An audit by former Auditor General Eugene DePasquale found that the Pennsylvania Department of Human Services paid benefits to 2,324 dead people. In one case, $800 in benefits intended for a woman who passed away was used by another individual for a shopping spree.
Regional Transportation Projects Open to Review
Pennsylvanians have until June 30 to participate in a comment period on the draft 2023 Statewide Transportation Improvement Program (STIP).
The draft 2023 STIP reflects the first four years of the 12-Year Program. It lists prioritized projects identified for federal, state, local and private funding in each federal fiscal year between 2023 and 2027.
The draft 2023 STIP can be viewed on the Talk PA Transportation website. Citizens can view projects by county and comment by filling out the online comment form or emailing RA-PennDOTSTC@pa.gov. You can also call PennDOT at 717-783-2262 from 7:30 a.m. to 4 p.m.
Older Mobile Phone Services Shutting Down
Mobile carriers are shutting down 3G and other older services to make room for 5G and other more advanced network services.
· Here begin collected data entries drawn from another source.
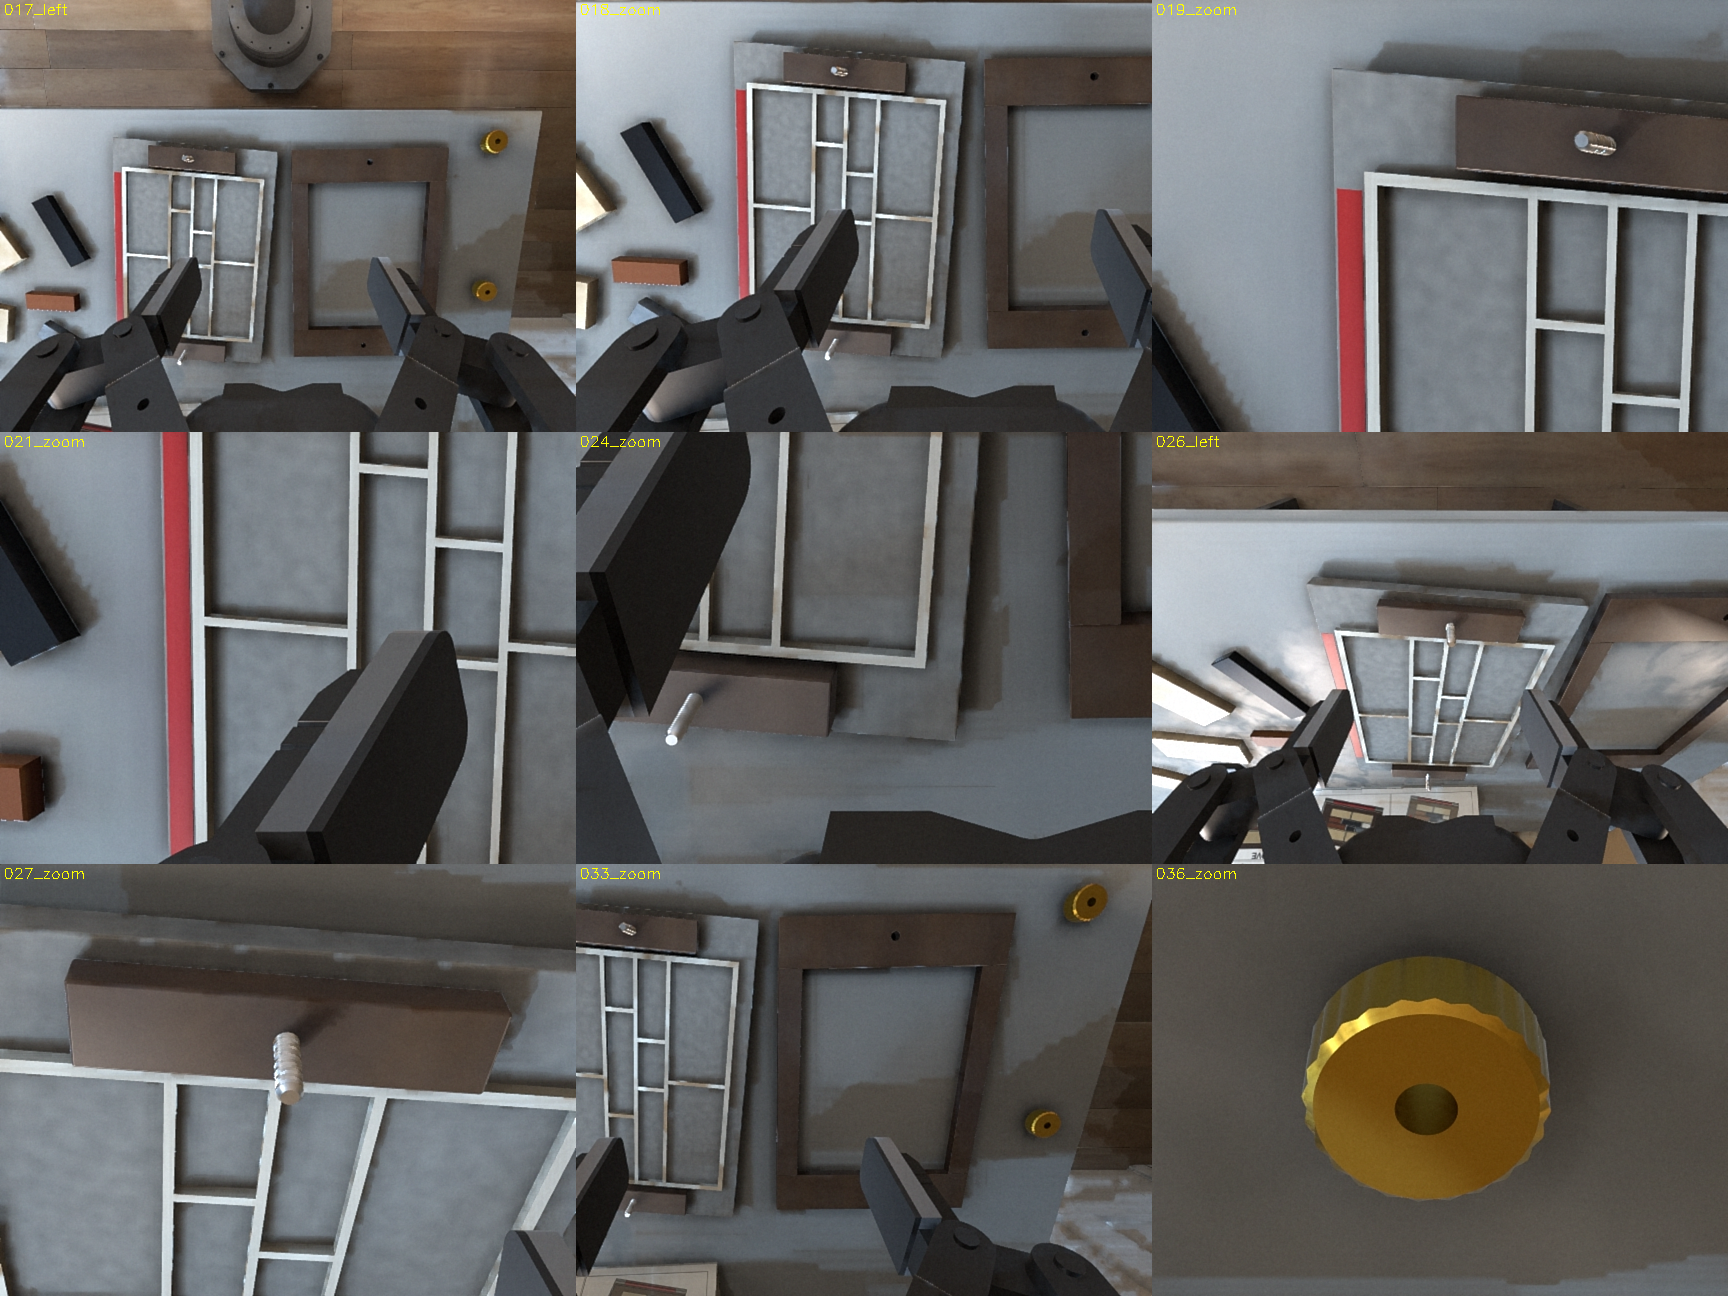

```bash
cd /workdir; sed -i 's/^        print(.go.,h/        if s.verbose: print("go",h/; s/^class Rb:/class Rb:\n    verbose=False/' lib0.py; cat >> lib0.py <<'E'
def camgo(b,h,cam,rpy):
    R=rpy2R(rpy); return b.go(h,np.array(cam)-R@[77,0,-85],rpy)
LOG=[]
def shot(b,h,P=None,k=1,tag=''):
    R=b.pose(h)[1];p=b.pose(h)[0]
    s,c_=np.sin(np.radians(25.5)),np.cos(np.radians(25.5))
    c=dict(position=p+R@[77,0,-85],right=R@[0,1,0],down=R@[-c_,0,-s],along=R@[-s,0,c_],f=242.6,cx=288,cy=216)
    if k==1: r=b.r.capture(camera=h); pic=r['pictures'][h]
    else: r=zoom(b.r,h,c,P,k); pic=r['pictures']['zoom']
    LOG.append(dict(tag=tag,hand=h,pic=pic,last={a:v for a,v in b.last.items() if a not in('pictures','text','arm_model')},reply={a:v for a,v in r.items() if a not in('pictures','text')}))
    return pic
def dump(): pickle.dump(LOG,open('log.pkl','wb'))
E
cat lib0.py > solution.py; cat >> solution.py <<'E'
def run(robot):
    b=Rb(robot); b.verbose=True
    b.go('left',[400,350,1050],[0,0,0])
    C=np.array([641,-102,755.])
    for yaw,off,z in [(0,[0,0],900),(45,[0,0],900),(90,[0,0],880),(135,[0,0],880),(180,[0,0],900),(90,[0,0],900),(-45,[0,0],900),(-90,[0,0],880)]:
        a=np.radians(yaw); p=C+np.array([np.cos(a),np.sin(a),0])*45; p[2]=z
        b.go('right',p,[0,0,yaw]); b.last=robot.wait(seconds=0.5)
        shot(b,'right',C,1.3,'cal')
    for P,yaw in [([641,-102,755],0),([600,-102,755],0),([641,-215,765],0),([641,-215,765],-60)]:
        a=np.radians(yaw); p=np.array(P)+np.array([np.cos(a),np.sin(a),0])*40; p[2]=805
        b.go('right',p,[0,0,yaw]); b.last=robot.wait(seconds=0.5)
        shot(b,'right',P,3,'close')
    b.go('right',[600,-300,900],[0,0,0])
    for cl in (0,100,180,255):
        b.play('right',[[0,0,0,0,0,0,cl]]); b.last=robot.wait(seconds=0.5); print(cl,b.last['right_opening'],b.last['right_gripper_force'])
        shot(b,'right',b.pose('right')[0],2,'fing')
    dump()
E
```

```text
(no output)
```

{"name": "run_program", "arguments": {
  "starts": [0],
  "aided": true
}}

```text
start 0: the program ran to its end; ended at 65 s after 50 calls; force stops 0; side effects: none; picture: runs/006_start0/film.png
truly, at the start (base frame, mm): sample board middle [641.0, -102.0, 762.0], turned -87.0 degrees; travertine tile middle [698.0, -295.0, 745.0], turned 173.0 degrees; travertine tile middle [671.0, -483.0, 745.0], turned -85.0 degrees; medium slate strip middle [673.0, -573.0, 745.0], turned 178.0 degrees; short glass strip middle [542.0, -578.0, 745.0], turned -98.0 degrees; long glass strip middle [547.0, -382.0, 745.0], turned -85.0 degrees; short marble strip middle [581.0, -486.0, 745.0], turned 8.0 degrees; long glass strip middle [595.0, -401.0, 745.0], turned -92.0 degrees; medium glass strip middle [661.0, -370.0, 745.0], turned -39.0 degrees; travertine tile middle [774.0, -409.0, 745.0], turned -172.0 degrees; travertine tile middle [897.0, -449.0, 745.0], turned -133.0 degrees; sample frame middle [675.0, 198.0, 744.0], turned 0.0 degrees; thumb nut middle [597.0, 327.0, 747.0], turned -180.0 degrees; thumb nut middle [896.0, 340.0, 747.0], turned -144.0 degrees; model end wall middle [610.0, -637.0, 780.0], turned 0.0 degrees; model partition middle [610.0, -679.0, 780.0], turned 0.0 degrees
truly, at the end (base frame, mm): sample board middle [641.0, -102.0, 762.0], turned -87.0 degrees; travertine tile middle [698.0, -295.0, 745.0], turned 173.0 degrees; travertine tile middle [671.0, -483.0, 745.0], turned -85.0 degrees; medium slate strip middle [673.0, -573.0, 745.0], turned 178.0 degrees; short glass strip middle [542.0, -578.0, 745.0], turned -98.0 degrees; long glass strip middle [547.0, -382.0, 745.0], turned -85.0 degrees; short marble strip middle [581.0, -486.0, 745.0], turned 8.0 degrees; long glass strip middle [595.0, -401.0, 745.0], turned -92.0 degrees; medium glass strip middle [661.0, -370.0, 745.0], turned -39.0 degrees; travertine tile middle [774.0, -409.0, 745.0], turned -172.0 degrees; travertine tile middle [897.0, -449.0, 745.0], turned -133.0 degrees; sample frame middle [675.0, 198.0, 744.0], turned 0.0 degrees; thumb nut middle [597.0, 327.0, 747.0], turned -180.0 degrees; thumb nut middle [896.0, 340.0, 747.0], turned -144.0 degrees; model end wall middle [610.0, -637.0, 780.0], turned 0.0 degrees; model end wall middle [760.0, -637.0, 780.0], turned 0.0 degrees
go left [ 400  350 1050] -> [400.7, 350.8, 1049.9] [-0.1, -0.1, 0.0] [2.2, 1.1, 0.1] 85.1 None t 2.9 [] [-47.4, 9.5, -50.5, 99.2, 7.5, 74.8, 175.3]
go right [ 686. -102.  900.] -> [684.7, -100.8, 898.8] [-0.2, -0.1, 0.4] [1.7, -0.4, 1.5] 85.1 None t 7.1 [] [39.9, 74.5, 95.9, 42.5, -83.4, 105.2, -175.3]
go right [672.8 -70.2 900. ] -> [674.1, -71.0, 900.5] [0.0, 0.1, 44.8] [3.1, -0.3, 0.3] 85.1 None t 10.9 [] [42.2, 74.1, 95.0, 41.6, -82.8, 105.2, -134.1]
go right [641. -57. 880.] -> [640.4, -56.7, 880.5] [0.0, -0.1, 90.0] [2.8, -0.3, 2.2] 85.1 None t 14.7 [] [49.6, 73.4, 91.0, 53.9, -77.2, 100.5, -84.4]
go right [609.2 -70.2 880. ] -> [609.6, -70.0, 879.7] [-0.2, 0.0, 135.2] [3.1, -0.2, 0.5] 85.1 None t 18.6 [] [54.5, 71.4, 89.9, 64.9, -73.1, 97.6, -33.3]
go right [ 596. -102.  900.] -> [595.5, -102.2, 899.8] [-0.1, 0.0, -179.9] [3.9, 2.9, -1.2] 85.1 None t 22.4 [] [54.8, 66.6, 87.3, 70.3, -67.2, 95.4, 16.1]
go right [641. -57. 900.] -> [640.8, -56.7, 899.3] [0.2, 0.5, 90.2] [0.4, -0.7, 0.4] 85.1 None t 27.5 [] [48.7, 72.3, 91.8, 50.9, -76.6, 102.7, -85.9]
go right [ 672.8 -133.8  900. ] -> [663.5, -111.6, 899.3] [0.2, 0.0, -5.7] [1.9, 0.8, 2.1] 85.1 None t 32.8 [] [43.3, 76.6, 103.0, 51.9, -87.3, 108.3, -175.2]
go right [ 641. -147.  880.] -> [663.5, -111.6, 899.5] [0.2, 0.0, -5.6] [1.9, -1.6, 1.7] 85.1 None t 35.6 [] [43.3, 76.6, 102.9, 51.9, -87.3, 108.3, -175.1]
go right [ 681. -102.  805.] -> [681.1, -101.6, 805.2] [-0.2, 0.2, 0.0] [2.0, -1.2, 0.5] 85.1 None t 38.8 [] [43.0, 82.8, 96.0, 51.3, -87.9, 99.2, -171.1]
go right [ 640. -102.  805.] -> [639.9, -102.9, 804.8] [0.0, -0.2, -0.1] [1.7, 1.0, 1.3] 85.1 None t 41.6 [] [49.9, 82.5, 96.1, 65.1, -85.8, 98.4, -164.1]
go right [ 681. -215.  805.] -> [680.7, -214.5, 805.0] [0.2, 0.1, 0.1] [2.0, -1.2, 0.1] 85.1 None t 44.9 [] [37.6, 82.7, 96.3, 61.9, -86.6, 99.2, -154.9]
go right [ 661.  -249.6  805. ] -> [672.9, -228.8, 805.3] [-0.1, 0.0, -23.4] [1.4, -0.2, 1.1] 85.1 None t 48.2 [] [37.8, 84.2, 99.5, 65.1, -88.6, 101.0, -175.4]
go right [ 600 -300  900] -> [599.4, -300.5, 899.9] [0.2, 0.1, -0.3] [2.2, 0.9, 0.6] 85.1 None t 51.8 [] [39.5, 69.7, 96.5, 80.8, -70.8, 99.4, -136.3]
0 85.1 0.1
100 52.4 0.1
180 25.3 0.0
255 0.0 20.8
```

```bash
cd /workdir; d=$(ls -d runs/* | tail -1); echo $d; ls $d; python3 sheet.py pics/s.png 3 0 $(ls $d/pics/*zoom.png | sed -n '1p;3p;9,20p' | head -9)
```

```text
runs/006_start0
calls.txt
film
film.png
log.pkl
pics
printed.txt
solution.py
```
The Federal Communications Commission says T-Mobile’s 3G UMTS and Sprint 4G LTE services will be shut down by the end of June and Verizon’s 3G by Dec. 31.
If your device uses the 3G wireless spectrum, you will not be able to make 911 calls on the device after the 3G phase out occurs. In addition to older mobile devices, some home security systems, life/medical alert systems, vehicle SOS services, and other tablets that rely on 3G are also impacted. More information and help can be found here.
National Dairy Month and PA Dairy Farmers
Pennsylvania is second only to Wisconsin in the number of dairy farms in America, with 5,200 throughout the state.
The commonwealth’s 474,000 cows produce more than 10 billion pounds of milk annually. Pennsylvania dairy production is critical to our commonwealth and nation, and keeping it strong is a top priority.